The "luxury Ibiza tour with sunset" listings at €5,500 a day for a 24m yacht. The rate is too low. Read the fine print. The fuel is not included, the chef is not included, the marina is not included. By the time you have the yacht in the water with everything you expected, you are at €8,000.
How to use this rate curve
If a quote sits inside the band above, the operator is pricing the market. If it sits 30%+ above the band, the operator is testing you, and a broker will get you the same boat for less. If it sits 30%+ below the band, something is being left out of the quote (the most common omissions are fuel, chef, and the Formentera permit). Ask for a full line-itemised quote before paying a deposit.
FAQ
What does a 24m motor yacht cost for a day in Ibiza? €7,500 to €9,500 in peak, including crew, chef, and fuel. Shoulder months 20-30% lower.

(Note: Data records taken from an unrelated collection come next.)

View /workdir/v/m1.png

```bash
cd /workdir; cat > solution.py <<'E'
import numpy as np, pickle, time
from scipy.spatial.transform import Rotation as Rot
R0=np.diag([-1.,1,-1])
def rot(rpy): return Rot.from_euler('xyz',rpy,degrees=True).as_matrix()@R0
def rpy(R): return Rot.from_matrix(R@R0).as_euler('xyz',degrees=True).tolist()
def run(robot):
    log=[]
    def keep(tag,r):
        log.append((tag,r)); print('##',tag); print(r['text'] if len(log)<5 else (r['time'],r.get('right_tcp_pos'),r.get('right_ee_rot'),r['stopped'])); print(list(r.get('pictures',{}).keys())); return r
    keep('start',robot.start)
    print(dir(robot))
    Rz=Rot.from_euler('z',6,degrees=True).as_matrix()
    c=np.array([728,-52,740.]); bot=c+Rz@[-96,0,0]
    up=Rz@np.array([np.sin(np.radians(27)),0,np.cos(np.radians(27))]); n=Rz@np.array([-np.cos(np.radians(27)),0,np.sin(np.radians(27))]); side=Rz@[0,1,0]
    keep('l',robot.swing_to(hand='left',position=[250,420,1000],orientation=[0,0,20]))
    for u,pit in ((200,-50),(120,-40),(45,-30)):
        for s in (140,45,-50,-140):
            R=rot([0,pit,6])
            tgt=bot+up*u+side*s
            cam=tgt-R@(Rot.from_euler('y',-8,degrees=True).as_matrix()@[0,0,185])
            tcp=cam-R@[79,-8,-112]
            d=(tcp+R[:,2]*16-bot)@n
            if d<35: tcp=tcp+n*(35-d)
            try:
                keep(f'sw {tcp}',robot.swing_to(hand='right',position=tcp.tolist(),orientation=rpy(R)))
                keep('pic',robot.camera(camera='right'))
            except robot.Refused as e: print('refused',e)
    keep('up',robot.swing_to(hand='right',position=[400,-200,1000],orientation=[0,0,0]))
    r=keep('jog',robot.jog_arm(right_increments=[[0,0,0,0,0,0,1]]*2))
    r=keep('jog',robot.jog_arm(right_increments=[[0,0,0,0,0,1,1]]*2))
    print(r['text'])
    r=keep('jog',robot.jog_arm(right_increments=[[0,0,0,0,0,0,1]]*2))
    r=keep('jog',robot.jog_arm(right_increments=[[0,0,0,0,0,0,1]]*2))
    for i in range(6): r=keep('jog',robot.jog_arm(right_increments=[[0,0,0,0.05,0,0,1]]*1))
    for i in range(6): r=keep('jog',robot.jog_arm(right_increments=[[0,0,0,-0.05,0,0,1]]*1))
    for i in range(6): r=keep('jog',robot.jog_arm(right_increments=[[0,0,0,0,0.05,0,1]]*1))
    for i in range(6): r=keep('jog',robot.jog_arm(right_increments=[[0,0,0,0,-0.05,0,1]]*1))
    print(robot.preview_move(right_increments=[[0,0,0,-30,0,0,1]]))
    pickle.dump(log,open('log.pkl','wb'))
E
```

Is the day rate negotiable? On mid-week dates in shoulder season, yes, modestly. On weekend dates in peak, no. The top operators do not discount peak weekends.
Do I tip on top of the day rate? Yes. 10% to 15% of the day rate is the convention. Cash at end of charter. The captain distributes to the crew.
What is the Formentera anchoring fee? €25 to €60 per yacht per visit, plus the operator's annual permit amortisation. Usually included in the day rate by licensed operators.
Are the published rates negotiable through a broker? The broker is paid by the operator, not by you. The broker does not lower your rate by giving up commission. The broker does sometimes secure a better boat for the same money or a guaranteed Beso Beach lunch table.
What is the cancellation policy? Operators typically charge 50% on cancellation 14 days out, 100% on cancellation within 48 hours. Weather cancellation policies vary: some operators refund 100% on a captain-called weather cancellation, some refund only the unused portion. Read the contract.
Does the rate change if I book through a hotel concierge? The hotel concierge typically books through the same broker layer and the rate is the same. Some hotels add a 5% to 10% concierge fee on top. Ask.